Illinois Democrats want to spike Rauner's Medicaid reboot
The Illinois General Assembly has quietly passed a bill that aims to unwind Gov. Bruce Rauner's Medicaid reboot.
The bill—which would essentially scuttle what could be the state's largest procurement ever—is now making its way to the governor, whose approval is a long shot. After all, back in February, Rauner called for overhauling a major Medicaid initiative known as managed care to rein in spending. The revamped program is expected to cost up to $13.5 billion a year, about 38% of the state budget passed in July.
Rauner has already named six winning bidders—private insurers, which are known as managed care organizations or MCOs, that administer Medicaid benefits to recipients. But critics contend the selection process wasn't transparent enough. Lawmakers still want to know, for example, who reviewed the bids and selected the winners.
"This is a way to try to unwind that process," said Sen. David Koehler, a downstate Democrat who is chief sponsor of the bill.
Koehler's bill would amend the Illinois Procurement Code, a roadmap of regulations for state contracting. The current code does not include contracts with MCOs. Currently, those are exempt from the state's traditional route of securing business (as are collective bargaining agreements and contracts between state agencies). Instead, the Illinois Department of Healthcare and Family Services, which implements Medicaid, a health insurance program for the poor and disabled, oversaw the bidding process in-house.
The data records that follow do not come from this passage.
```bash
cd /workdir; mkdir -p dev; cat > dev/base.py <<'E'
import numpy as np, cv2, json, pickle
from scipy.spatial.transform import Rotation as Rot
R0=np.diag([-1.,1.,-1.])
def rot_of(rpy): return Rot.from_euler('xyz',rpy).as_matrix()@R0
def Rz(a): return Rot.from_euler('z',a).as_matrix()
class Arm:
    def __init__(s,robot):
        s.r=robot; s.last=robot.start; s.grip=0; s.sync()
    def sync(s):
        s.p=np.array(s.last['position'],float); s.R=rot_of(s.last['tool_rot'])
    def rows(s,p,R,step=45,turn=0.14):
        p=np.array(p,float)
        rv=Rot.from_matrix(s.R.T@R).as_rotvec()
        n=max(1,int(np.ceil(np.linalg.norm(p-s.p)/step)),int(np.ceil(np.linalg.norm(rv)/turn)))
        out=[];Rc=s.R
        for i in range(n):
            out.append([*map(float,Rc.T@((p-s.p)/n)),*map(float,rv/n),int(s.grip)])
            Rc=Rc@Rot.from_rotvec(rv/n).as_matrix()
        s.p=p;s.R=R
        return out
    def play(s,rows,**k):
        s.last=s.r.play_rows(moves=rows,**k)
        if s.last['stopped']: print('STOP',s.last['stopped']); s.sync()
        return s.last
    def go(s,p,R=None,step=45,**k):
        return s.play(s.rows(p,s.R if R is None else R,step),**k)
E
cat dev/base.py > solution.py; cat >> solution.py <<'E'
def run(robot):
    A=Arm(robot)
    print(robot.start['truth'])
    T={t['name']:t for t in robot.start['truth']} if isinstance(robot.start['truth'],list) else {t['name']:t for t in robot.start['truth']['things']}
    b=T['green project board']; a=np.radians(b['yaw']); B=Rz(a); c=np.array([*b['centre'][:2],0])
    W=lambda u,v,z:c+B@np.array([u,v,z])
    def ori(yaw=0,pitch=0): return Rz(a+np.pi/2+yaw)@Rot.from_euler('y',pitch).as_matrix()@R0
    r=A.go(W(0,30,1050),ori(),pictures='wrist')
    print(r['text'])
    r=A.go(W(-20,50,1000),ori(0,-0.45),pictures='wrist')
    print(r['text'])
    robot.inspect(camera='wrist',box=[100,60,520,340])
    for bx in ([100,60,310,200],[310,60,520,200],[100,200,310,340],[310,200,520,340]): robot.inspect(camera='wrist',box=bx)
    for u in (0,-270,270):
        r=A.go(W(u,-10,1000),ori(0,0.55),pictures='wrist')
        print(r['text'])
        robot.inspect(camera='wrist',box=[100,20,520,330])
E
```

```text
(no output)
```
Both the state Senate and House passed the bill on Sunday, two days after Rauner awarded the bids.
"I'm sure (Rauner will) veto" the legislation, Koehler said. Even if he does, lawmakers could override the decision, said Rep. Greg Harris, a bill sponsor.
Rauner spokeswoman Laurel Patrick would not say if the governor planned to sign the bill, only that the legislation is under review.
In managed care, Illinois pays insurers to not only administer health insurance benefits, but also to focus on prevention and steer enrollees away from expensive ER and hospital visits. The overall goal is to keep Medicaid recipients healthy, ultimately saving taxpayers money.
Before insurers had to bid for contracts, 12 health plans managed the benefits for nearly two-thirds of the state's 3.2 million Medicaid recipients. Under Rauner's overhaul, 80% of Medicaid enrollees must choose or be assigned to a MCO, and the initiative will expand from 30 to all 102 counties in the state.
Ultimately, nine carriers bid for contracts. The winners are Blue Cross & Blue Shield of Illinois, the largest carrier in Illinois; CountyCare, a health plan run by the Cook County Health & Hospitals System; and the following insurers affiliated with national or regional carriers: Harmony Health Plan, IlliniCare Health Plan, Molina Healthcare of Illinois and Meridian Health.
The contracts, with initial four-year terms, are significant. Managed care now costs Illinois about $10.5 billion, but the tab is expected to increase to between $12.8 billion and $13.5 billion a year under Rauner's revamp because enrollment will increase, and health plans are paid a fixed amount of money per enrollee. But the state expects to save around $1 billion over four years partly because the MCOs have agreed to be paid less money.
The legislation is the second attempt this year to move MCO contracts under the state procurement code. In May, the bill didn't make it out of committee.
But that was before Rauner announced the winning bidders. The bill was resurrected quickly—and passed the Illinois Senate with a 38-18 vote two days later—amid fresh concerns that no minority-owned companies won a bid, said Harris, a Chicago Democrat.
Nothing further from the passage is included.